Mit seiner anfänglichen Mischung aus Überheblichkeit und ungestümer Energie hat er sich nämlich schnell um seine Trümpfe gebracht. So betrachtet, knüpft das Weltraum-Abenteuer sogar an Homers Epos von den Irrfahrten des Odysseus an. Erst als er alles verloren hat, lernt Vova, das lokale System zu verstehen und für seine Zwecke zu nutzen.
Glasnost bremst Zensur
Bis dahin schlagen er und Gedewan sich als Musiker durch und dringen ins politische Zentrum des ökologisch ausgelaugten Planeten vor. Sie starten eine waghalsige Rettungsaktion, um schließlich auf eine Reise durch Raum und Zeit zu gehen. In dieser Hinsicht kann sich „Kin-Dza-Dza“ als wahre „Odyssee im Weltraum“ auch mit Stanley Kubricks Klassiker „2001“ (1968) messen.

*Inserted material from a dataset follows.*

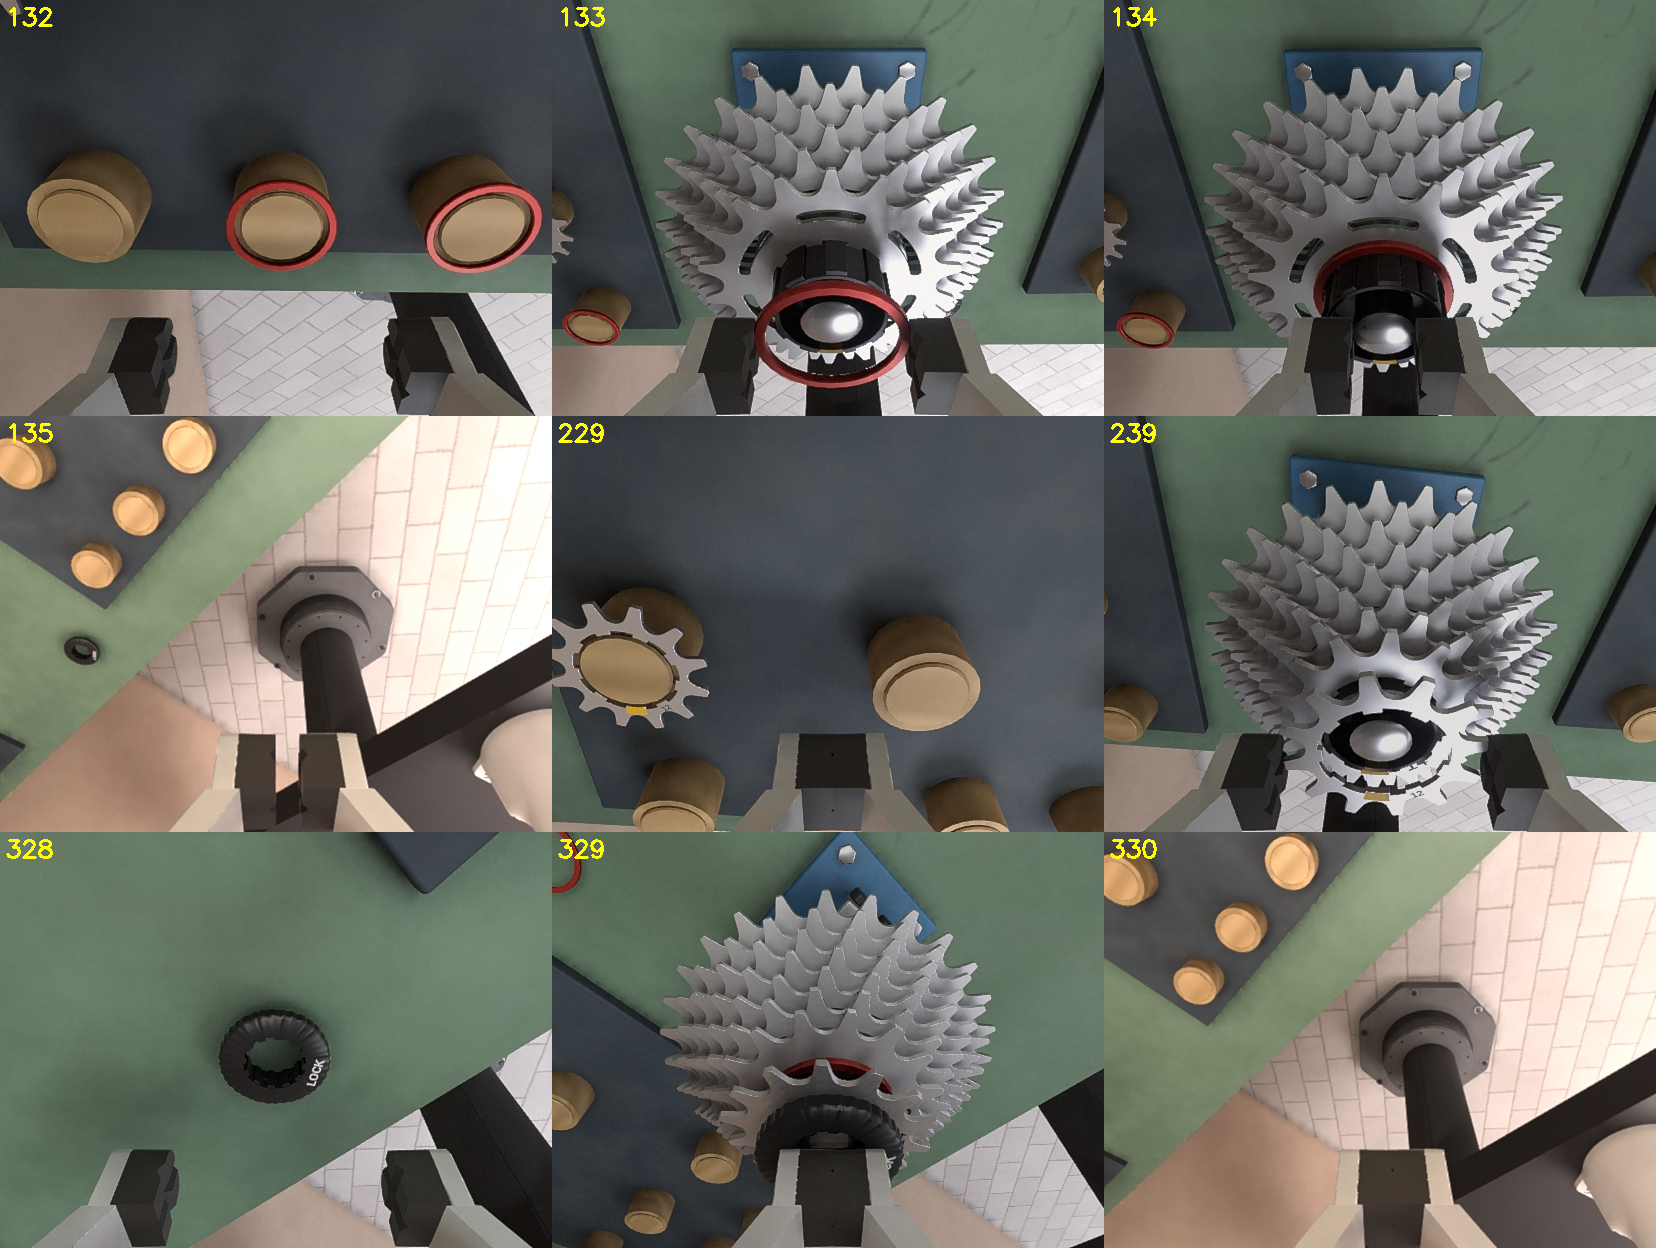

Nur dass sich diese Komödie zugleich auch als Kommentar zu einer kafkaesk anmutenden Staatsführung verstehen lässt. Wie einer der – allesamt telepathisch begabten – Bewohner des Planeten sagt: „Was für ein Idiot würde auf Plük schon die Wahrheit denken?“ Dass diese Produktion der staatseigenen Firma Mosfilm nicht den Zorn der Zensur auf sich zog, dürfte am Klima kultureller Liberalisierung gelegen haben, das 1986 während der Perestroika in der Sowjetunion herrschte.
Dialektischer Witz
Lesen Sie hier eine Rezension des Films "Leto" - brillanter Film über spätsowjetische Jugendkultur von Kirill Serebrennikow und hier eine Besprechung des Films "Es ist schwer, ein Gott zu sein" – monumentale SciFi-Allegorie aus Russland von Alexej German und hier einen Beitrag über den Film "Wyssotzki – Danke, für mein Leben" – Biopic von Pjotr Buslov über den berühmtesten Liedermacher der Sowjetunion. Hintergrund
Allein die Spezialeffekte erinnern eher ans DDR-Sandmännchen. Auch bewegt sich der Film gemächlich vorwärts: Die Gags kommen nicht im Stakkato, sondern eher im dialektischen Schneckentempo daher. Sie werden wohl vorbereitet und routiniert ausgespielt – um dann später ein Comeback zu haben.
Langlebiger Kult
Auf dem Gebiet der früheren Sowjetunion wurde die Satire zum Kult, der auch das Ende dieses Vielvölkerstaats überlebte. Es lässt sich nur erahnen, wie viele arglose Ordnungshüter nach dem Vorbild des Films von seinen Fans mit einer Kniebeuge und einem „Ku!“ begrüßt wurden. Dagegen blieb die launige Weltraumoperette im Westen bis vor kurzem so gut wie unbekannt; nun erlebt sie endlich ihren überfälligen deutschen Kinostart.